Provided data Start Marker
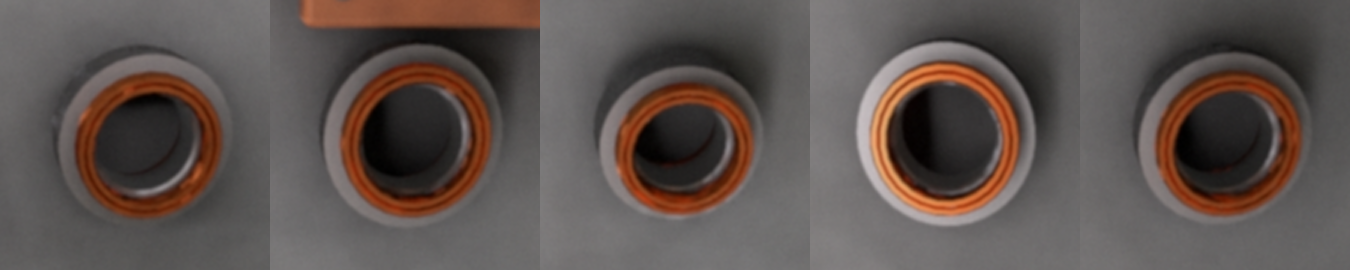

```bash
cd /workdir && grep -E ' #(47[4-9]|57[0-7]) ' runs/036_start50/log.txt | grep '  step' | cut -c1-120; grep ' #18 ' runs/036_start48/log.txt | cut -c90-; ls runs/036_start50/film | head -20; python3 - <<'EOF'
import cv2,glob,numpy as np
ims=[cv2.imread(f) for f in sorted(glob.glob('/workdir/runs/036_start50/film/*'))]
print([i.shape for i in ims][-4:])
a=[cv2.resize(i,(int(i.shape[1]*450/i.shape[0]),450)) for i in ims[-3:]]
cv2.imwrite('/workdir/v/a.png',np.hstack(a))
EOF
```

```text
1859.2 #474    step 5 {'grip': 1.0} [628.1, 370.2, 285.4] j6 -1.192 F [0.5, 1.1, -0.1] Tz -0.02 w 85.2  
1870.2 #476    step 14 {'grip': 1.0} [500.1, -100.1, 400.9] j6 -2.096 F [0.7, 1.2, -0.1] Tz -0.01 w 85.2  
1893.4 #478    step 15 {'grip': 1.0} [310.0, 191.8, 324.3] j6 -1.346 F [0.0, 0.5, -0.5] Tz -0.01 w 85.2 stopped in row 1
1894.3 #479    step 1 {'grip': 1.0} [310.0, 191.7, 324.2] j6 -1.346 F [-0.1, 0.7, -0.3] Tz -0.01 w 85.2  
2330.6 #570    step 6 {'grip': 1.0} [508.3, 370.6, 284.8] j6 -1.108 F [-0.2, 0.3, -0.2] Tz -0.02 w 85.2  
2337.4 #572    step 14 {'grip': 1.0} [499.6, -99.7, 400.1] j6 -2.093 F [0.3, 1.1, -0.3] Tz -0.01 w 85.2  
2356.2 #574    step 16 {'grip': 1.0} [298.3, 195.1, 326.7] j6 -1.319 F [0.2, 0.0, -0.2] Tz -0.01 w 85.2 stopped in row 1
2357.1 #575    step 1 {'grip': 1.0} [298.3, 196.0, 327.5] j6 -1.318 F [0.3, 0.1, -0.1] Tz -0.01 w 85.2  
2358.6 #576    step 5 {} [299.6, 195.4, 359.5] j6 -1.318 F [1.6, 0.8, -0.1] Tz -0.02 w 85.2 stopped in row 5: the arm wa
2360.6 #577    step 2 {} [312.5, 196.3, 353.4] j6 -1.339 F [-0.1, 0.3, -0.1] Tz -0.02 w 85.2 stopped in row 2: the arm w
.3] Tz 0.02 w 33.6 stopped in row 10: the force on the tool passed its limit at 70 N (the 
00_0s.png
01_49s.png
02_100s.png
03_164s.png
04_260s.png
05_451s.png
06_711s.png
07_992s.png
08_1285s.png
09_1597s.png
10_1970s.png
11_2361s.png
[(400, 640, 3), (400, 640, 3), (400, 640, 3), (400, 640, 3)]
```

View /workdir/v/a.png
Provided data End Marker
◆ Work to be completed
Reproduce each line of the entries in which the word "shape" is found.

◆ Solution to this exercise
print([i.shape for i in ims][-4:])
a=[cv2.resize(i,(int(i.shape[1]*450/i.shape[0]),450)) for i in ims[-3:]]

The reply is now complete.